Telefonaktiebolaget LM Ericsson
Ericsson holds multiple active and inactive patents directed at reducing mutual coupling between neighbouring SIW antennas in arrays. By adding electrically conducting vias along the substrate extending from the antenna aperture, Ericsson’s designs reduce both mutual coupling and back radiation — two distinct sources of effective insertion loss in phased arrays operating for 5G base stations and handsets. Key patents include an improved antenna (US, 2018), an SIW antenna arrangement (EP, active, 2019), and a surface integrated waveguide antenna transceiver array (US, 2019).
Universidad de Granada
Among the most prolific academic producers in the dataset, Universidad de Granada contributes studies on double-slot cavity arrays, modular stacked SIW arrays, and Ka-band aperture arrays. Their focus on equal-power, in-phase corporate feeding networks within SIW layer stacks positions them as a leading group in low-loss array-level integration, with contributions spanning 2020 and 2022.
IIT Indore and IIT BHU
IIT Indore holds an active patent (2025) on a compact wideband millimeter-wave power divider using SIW, and IIT BHU has published on wideband cavity-backed slot antennas for 5G. Their emphasis is on SIW-compatible power divider designs that eliminate microstrip radiation losses in the feeding network across the 3–300 GHz range.
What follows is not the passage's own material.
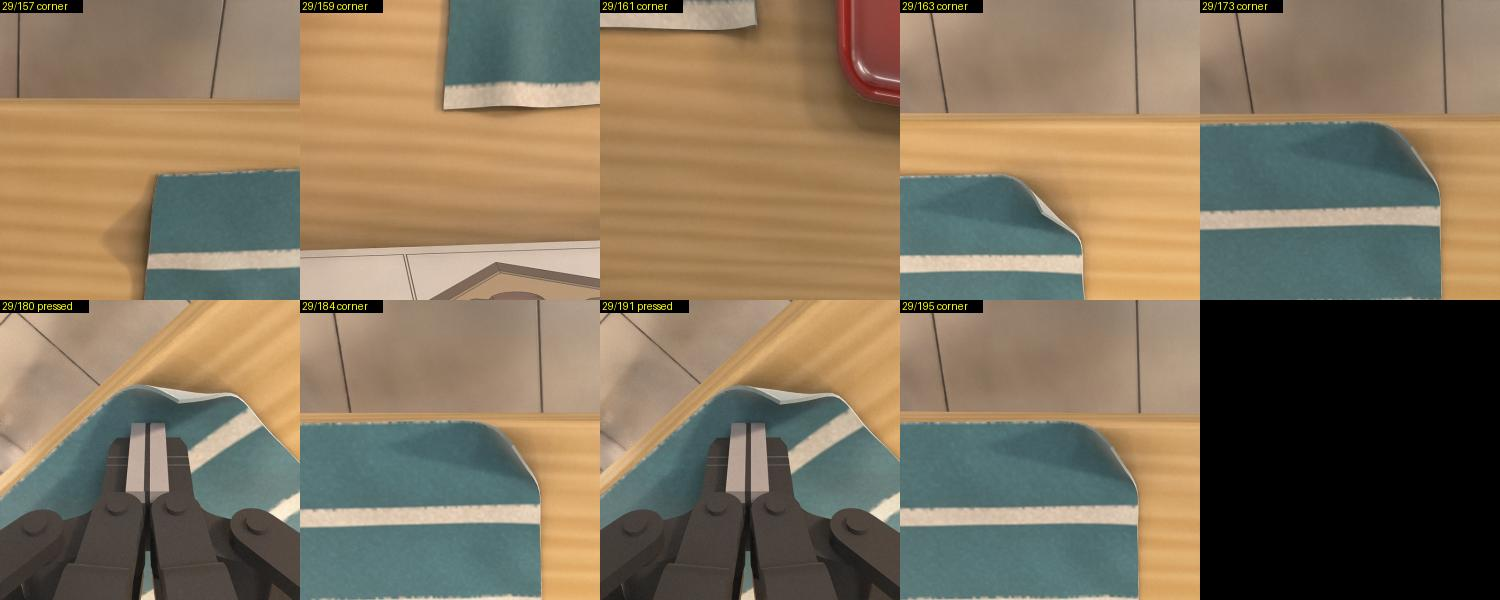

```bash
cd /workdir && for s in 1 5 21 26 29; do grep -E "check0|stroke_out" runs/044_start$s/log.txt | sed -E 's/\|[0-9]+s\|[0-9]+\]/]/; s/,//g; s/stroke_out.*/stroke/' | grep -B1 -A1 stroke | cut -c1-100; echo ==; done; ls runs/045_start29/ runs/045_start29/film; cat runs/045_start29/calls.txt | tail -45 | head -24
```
Sony Mobile Communications
Sony holds an active EP patent (2018) incorporating top wave traps integrated into the SIW first metal layer to prevent surface-wave radiation from degrading efficiency — directly addressing one of the major loss mechanisms at millimeter-wave frequencies for mobile device integration. This approach is consistent with ETSI requirements for mmWave antenna efficiency in mobile handset designs.
The trend across the dataset is clearly toward architectures that: (1) eliminate all microstrip transitions within the array feed network; (2) employ low-loss substrate materials such as Rogers RT5880 and Duroid 5880, or air-equivalent structures; and (3) use cavity-backed geometries to maximise radiation efficiency, particularly in the 28 GHz, 38 GHz, and 60 GHz 5G bands.
Telefonaktiebolaget LM Ericsson holds multiple patents (US 2018, EP active 2019, US 2019) on SIW antenna arrays for 5G that reduce mutual coupling and back radiation by adding electrically conducting vias along the substrate extending from the antenna aperture.